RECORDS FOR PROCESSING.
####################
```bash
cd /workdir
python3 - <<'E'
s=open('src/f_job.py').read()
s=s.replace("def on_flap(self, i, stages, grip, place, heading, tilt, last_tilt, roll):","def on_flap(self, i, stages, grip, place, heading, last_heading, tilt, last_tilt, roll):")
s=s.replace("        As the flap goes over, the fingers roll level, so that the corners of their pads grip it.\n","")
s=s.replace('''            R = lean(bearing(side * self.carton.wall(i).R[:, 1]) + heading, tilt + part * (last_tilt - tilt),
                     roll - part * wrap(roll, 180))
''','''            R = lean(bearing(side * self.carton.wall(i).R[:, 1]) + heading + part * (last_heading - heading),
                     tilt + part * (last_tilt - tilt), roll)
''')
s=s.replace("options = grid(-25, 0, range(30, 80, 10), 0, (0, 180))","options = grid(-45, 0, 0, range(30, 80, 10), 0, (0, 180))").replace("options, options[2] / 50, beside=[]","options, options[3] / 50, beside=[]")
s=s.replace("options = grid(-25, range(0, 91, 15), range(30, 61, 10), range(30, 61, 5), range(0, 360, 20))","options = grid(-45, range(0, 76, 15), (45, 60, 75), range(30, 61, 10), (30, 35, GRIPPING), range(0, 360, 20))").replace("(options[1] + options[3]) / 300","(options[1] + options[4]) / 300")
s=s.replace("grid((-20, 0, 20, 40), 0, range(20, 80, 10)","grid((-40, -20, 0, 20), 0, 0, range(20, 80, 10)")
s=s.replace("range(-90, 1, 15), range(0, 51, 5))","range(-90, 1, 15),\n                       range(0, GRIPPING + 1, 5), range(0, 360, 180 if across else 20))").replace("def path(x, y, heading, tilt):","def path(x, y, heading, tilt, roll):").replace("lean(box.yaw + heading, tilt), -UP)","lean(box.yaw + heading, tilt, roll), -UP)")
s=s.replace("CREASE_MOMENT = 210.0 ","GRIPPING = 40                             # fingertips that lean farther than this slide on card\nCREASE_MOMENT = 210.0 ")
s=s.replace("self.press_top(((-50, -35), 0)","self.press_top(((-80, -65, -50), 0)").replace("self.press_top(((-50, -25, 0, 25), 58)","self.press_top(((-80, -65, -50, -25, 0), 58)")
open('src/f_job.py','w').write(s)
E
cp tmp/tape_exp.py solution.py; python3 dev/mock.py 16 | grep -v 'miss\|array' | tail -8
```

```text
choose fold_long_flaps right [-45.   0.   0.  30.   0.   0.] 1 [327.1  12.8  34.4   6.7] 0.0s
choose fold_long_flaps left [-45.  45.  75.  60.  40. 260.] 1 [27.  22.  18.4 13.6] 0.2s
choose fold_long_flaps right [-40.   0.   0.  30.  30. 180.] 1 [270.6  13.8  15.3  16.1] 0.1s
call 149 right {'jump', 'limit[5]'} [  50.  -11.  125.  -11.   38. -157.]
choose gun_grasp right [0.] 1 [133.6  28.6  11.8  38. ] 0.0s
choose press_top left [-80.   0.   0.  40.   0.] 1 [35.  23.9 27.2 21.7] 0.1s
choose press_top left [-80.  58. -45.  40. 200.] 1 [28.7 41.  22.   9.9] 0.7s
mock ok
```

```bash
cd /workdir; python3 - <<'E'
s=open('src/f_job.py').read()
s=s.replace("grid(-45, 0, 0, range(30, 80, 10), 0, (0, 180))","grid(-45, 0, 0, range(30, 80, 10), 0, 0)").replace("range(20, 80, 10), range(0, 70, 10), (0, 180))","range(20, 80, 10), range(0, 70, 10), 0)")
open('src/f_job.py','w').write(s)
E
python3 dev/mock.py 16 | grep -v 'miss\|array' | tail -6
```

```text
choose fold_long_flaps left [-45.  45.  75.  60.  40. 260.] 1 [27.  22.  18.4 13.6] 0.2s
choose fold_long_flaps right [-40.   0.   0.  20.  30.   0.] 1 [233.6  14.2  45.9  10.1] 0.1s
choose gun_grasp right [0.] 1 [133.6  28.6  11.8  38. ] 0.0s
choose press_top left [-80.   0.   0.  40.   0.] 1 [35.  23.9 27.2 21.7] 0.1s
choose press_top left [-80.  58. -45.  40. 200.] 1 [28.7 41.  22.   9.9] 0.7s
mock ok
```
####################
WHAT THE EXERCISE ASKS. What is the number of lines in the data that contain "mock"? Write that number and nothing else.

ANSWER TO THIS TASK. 4